Condenada a 14 anos por pichar estátua em frente ao STF, cabeleireira seguirá em prisão domiciliar com tornozeleira

O ministro Alexandre de Moraes determinou, nesta segunda-feira (15), que a cabeleireira Débora dos Santos comece a cumprir sua pena de 14 anos de prisão. Ela foi condenada por ter pichado a estátua A Justiça, em frente ao Supremo Tribunal Federal, com a frase “Perdeu, mané” durante os atos extremistas de 8 de janeiro de 2023.

Apesar disso, Moraes atendeu a um pedido da defesa e decidiu que Débora continuará em prisão domiciliar, regime em que já está desde março deste ano, usando tornozeleira eletrônica.

Medidas e restrições

Segundo os advogados, o tempo que ela passou presa preventivamente desde 2023 será descontado da pena total. Além da tornozeleira, Débora não pode usar redes sociais nem manter contato com outros investigados ou condenados ligados aos atos golpistas.

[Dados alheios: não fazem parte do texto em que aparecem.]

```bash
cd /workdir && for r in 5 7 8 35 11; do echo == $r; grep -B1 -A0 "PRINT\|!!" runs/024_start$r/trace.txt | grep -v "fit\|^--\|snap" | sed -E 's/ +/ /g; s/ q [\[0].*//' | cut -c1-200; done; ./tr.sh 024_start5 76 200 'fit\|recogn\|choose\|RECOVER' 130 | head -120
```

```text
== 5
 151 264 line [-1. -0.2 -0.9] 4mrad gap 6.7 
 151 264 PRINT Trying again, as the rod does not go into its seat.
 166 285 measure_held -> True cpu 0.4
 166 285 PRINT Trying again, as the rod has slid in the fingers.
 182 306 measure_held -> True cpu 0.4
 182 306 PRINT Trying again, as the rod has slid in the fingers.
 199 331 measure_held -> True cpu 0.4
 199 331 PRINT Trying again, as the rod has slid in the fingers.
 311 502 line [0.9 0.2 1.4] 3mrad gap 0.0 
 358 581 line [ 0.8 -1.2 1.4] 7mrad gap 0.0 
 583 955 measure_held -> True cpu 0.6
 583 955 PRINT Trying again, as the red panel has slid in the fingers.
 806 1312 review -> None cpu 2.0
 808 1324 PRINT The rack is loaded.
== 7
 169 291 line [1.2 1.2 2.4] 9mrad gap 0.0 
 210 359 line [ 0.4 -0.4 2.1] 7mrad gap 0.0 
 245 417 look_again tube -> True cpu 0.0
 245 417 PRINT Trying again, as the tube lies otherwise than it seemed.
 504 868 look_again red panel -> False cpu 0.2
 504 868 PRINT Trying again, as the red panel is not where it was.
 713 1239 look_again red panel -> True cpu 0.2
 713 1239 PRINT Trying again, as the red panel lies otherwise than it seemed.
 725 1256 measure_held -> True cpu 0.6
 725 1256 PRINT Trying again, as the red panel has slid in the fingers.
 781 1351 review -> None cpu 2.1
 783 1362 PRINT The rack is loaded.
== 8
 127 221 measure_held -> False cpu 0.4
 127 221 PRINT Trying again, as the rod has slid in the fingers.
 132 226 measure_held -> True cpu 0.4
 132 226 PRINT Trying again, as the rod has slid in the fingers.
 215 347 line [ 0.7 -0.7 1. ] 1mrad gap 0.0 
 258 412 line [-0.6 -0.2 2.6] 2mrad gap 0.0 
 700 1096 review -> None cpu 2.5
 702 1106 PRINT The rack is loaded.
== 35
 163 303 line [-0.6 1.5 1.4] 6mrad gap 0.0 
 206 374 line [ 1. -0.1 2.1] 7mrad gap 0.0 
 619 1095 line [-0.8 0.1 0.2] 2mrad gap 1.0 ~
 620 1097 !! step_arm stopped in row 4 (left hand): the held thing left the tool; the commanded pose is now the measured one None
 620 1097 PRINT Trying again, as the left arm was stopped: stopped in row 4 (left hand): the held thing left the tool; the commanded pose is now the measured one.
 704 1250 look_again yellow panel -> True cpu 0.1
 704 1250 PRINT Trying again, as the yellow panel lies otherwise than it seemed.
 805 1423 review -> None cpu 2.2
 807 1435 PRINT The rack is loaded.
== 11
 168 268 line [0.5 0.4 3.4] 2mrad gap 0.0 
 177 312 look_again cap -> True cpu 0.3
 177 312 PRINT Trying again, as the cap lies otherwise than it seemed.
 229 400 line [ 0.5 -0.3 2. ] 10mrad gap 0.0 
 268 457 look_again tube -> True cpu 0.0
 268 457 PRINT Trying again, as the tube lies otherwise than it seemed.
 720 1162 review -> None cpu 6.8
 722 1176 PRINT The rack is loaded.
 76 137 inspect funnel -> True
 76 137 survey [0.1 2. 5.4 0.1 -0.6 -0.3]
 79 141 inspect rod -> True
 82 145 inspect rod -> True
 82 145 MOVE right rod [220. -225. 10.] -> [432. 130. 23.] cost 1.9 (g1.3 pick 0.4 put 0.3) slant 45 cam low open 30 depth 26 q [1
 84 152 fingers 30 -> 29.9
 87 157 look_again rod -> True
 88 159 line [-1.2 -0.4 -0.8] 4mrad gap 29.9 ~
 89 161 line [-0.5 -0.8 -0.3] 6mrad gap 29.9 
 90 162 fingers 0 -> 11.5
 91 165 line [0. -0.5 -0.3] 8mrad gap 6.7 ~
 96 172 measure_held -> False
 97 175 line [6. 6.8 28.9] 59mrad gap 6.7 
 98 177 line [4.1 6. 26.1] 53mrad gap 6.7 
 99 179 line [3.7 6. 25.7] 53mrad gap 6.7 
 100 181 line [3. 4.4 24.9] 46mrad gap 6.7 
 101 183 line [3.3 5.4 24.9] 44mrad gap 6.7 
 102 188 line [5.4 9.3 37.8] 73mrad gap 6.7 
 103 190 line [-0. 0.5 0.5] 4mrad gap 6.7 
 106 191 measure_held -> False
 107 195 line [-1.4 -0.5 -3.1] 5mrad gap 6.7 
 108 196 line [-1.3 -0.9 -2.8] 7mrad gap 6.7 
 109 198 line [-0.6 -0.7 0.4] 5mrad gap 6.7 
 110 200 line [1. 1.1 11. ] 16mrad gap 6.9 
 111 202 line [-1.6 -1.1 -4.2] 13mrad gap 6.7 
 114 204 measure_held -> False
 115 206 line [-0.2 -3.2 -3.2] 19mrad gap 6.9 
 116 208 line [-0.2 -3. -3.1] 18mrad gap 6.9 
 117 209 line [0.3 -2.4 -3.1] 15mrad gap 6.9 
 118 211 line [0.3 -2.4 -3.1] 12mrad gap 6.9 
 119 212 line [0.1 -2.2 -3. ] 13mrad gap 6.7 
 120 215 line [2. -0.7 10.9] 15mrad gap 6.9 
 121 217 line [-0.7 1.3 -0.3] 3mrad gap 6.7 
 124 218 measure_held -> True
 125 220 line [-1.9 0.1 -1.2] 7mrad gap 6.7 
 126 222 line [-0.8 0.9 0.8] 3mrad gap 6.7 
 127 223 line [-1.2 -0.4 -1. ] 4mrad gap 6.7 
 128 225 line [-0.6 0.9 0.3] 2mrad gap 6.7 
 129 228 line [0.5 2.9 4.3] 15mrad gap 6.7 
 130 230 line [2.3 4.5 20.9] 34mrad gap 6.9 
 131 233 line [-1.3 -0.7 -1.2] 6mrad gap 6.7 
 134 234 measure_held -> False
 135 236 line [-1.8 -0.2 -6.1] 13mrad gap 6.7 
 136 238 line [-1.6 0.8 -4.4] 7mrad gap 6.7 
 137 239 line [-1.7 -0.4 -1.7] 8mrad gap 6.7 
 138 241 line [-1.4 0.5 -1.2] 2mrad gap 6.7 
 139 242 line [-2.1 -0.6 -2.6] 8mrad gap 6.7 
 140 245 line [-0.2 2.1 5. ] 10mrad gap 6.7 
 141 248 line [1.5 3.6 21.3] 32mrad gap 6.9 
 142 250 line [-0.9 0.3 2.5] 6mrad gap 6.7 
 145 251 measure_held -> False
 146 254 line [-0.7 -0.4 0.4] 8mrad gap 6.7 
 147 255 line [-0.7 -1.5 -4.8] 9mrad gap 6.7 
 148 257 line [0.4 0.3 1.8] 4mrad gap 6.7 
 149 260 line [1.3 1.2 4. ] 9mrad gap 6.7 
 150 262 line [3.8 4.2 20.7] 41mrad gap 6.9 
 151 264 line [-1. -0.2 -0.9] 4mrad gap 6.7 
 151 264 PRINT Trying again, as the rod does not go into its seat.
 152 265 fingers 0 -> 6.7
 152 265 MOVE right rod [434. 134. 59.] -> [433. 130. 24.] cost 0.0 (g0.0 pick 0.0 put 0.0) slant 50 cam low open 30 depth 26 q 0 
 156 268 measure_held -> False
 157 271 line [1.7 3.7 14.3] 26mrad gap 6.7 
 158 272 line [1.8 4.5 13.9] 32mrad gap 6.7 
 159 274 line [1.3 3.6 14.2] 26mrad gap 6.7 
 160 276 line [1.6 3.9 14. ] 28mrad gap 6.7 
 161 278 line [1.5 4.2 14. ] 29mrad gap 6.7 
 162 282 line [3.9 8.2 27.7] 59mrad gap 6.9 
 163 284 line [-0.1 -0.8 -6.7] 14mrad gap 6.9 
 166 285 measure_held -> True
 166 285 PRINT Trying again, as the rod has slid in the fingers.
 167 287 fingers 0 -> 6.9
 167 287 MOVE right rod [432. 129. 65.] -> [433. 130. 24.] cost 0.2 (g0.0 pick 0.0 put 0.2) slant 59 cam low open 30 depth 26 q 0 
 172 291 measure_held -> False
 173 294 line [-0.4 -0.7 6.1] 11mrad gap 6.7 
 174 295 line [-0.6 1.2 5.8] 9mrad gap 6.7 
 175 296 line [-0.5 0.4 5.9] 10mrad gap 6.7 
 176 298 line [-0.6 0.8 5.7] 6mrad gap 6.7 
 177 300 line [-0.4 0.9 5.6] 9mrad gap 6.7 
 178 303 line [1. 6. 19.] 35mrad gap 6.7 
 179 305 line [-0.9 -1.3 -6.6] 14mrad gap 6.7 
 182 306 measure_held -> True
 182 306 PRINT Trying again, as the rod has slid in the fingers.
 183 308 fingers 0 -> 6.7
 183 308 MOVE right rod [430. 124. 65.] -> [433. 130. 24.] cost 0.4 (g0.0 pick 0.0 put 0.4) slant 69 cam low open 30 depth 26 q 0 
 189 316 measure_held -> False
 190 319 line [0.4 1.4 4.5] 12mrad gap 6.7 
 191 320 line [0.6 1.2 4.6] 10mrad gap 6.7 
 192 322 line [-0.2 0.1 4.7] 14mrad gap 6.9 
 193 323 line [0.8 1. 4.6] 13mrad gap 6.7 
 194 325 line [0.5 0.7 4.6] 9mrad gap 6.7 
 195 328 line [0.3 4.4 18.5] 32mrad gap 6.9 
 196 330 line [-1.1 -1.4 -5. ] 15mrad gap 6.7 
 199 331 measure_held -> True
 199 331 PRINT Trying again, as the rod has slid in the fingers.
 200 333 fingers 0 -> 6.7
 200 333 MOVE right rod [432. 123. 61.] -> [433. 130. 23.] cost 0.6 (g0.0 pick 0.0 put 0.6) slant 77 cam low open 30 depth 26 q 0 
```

A cena que levou à condenação ficou registrada em fotos: Débora riscando a frase no monumento em frente ao prédio do STF, na Praça dos Três Poderes. A defesa alega que ela usou apenas um batom para fazer a pichação.

O caso foi julgado pela Primeira Turma do Supremo, composta por Alexandre de Moraes, Flávio Dino, Luiz Fux, Cristiano Zanin e Cármen Lúcia.

Em março, Moraes já havia permitido que ela deixasse a prisão em São Paulo para cumprir preventiva em casa, desde que usasse tornozeleira eletrônica. Agora, com a condenação confirmada, a pena segue valendo, mas no mesmo regime domiciliar.